Then shall the knight, that had a knock in 's cradle,
Such as Sir Martin and Sir Arthur Addle, *

Be flocked unto, as the great heroes now

In plays of rhyme and noise, with wondrous show :—
Then shall the house, to see these Hectors kill and slay,
That bravely fight out the whole plot of the play,
Be for at least six months full every day.

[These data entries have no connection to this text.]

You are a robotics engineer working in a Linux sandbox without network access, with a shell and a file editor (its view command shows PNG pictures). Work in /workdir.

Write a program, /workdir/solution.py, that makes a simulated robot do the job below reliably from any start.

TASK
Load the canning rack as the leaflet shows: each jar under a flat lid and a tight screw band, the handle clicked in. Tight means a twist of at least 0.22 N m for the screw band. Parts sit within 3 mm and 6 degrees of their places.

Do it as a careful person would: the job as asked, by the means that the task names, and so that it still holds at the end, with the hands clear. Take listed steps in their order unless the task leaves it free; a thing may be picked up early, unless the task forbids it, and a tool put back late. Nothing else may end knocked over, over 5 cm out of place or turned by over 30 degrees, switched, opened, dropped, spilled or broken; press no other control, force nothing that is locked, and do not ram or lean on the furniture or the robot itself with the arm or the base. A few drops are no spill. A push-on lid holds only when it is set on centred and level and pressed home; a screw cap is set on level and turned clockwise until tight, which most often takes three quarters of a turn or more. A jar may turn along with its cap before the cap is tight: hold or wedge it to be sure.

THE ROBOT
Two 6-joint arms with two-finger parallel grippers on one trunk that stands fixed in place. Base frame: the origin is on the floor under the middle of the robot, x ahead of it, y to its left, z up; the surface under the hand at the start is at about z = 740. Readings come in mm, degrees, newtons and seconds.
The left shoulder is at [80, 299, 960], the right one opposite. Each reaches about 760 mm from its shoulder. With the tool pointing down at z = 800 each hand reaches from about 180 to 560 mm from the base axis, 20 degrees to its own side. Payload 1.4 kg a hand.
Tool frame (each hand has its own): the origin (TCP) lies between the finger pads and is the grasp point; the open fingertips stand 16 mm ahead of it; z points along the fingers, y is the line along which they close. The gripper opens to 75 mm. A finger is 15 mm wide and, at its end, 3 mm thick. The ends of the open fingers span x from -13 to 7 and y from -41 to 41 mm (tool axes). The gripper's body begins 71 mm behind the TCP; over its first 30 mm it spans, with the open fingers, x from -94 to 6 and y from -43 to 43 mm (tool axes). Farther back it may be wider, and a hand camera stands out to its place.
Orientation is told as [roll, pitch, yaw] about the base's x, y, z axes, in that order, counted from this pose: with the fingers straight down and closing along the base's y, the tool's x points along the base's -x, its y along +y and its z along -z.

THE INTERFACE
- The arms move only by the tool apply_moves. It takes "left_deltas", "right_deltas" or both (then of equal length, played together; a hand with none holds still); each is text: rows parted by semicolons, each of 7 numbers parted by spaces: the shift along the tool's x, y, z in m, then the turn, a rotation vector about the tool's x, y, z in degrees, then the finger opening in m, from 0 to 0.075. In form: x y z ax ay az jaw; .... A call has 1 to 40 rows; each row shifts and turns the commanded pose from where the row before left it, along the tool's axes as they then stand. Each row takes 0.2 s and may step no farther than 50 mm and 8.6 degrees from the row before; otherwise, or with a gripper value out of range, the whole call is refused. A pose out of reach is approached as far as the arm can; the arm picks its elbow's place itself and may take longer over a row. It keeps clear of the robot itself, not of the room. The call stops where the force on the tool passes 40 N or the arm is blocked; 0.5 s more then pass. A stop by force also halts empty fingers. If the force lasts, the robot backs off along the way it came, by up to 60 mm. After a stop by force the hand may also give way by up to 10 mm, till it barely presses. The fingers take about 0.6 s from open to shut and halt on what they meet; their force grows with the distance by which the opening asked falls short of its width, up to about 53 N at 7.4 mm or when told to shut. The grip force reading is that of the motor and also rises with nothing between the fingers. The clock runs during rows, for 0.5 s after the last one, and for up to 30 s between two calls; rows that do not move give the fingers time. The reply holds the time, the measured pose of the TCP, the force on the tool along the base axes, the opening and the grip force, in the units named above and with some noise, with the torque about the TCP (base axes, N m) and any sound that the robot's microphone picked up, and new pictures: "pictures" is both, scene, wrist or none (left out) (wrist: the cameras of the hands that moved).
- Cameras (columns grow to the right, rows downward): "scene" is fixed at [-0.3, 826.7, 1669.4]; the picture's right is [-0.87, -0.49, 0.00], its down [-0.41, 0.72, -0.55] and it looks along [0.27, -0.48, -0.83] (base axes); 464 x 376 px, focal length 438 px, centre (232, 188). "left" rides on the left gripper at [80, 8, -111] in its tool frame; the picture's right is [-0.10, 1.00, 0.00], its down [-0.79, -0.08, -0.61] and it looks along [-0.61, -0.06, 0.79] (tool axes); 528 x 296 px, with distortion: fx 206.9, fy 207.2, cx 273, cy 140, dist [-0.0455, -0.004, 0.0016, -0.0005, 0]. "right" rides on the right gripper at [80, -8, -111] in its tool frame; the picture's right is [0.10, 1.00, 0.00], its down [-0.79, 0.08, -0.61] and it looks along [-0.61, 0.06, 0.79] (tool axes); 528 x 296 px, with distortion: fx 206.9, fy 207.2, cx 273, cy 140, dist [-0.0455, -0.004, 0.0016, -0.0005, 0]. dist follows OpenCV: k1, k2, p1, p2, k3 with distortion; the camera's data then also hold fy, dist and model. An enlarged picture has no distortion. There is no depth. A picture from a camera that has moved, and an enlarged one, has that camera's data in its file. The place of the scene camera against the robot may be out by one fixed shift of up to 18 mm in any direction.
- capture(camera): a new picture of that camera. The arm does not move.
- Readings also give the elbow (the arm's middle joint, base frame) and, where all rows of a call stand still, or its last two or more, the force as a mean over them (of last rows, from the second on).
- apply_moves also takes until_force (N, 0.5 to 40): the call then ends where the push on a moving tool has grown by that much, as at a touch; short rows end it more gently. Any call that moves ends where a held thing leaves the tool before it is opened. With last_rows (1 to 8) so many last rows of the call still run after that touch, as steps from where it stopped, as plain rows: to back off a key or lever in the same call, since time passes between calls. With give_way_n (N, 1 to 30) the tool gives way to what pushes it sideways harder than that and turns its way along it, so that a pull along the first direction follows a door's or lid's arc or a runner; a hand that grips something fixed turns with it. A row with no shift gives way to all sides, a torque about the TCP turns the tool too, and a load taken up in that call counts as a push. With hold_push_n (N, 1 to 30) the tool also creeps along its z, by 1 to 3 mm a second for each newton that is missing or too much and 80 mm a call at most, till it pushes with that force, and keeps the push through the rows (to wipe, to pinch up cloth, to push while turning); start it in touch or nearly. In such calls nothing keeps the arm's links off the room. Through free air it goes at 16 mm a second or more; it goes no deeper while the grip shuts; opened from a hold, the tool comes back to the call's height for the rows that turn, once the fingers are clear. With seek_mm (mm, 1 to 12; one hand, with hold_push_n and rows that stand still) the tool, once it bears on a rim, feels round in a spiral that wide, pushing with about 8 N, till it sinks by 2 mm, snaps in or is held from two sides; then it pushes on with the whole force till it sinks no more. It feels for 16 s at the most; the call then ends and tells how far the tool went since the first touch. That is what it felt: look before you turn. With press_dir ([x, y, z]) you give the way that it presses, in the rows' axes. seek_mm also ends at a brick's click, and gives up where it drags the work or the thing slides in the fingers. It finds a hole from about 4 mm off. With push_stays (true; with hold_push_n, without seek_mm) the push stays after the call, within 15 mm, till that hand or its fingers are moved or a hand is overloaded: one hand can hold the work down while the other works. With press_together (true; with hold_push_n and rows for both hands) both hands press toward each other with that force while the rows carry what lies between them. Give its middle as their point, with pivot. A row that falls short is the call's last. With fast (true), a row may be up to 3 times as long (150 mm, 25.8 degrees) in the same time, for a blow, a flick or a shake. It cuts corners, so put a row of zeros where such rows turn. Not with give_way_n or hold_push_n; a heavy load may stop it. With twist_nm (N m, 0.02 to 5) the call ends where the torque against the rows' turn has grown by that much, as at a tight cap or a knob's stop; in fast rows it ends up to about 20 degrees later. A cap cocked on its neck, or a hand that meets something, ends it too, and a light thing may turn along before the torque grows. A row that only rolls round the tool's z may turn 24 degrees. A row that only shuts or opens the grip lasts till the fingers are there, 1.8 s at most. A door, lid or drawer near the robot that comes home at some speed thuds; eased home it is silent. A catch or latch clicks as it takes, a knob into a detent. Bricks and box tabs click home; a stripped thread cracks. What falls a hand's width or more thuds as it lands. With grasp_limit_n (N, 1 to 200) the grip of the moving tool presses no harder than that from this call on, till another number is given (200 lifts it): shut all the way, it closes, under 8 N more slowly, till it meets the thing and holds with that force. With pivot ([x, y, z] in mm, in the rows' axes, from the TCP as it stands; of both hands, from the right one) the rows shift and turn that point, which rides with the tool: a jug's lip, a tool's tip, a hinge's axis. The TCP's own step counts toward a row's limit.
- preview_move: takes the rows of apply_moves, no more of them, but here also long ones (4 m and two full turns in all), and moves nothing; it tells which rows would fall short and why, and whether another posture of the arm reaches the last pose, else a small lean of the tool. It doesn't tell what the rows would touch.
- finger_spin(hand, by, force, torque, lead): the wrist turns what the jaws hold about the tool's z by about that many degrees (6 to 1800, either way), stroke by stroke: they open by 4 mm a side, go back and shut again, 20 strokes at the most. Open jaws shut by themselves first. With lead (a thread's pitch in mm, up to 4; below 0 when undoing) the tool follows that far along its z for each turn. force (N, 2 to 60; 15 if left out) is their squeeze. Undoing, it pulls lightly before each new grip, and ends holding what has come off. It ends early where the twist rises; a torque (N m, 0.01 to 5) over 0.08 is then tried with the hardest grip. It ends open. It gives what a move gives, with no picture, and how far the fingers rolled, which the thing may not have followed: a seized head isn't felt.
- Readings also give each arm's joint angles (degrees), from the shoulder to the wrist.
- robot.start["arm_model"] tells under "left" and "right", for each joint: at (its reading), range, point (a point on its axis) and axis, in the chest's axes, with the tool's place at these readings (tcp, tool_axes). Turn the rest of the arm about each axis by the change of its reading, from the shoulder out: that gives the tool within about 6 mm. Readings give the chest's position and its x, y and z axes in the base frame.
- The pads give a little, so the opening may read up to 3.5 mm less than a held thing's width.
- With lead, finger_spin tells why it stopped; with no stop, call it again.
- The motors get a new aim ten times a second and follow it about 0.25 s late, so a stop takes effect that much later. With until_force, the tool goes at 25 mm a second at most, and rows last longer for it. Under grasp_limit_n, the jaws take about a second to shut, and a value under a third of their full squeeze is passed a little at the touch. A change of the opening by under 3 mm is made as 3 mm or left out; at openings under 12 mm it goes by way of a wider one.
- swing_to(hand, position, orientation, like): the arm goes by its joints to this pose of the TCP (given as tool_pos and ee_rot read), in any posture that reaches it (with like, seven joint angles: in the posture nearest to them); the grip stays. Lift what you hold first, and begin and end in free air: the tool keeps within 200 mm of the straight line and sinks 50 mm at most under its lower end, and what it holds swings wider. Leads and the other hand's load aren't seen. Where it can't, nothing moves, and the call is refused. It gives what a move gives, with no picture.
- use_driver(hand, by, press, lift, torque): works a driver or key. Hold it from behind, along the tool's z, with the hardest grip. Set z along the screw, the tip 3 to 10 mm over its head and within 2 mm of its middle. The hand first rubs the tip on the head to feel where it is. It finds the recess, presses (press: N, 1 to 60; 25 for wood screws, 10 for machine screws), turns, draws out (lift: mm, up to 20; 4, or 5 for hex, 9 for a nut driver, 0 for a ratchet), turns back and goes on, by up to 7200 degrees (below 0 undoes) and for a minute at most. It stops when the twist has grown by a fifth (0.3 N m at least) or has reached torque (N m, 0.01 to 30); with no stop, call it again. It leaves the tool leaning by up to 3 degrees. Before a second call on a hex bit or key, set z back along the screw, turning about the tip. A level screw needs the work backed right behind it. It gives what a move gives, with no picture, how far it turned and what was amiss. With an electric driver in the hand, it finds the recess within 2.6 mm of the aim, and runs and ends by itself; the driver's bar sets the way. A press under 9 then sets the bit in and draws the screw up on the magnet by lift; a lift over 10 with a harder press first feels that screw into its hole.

Langbaine, who quotes the lines from the prologue to Ravenscroft's "Careless Lovers," is of opinion, that he paid Dryden too great a compliment in admitting the originality of “The Assignation," and labours to show, that the characters are imitated from the "Roman Comique" of Scarron, and other novels of the time. But Langbaine seems to have been unable to comprehend, that originality consists in the mode of treating a subject more than in the subject itself. “The Assignation" was acted in 1672, and printed in 1673. [Scott's sentence on Langbaine is just and final, and must excuse me from noticing the idle and uncritical attempts of criticasters to indicate this and that source for the incidents of this and other plays. As however they may interest some readers, they will be inserted in the Appendix. The charge of plagiarism, as far as the Roman Comique is concerned, is simply preposterous. But I can hardly agree with Sir Walter that The Assignation is on a level with Dryden's other comedies. It seems to me to be the most flagrant example, except Amboyna, of his habit-an avowed habit-of dramatic pot-boiling.' Almost all the incidents are forced, the characters are feebly marked and hardly at all worked out, the dialogue is much below the level of Marriage à la Mode or The Mock Astrologer, and the song "Long between Love and Fear" is almost the only redeeming feature in the play,-nor is that up to the standard of the best of Dryden's songs.-ED.]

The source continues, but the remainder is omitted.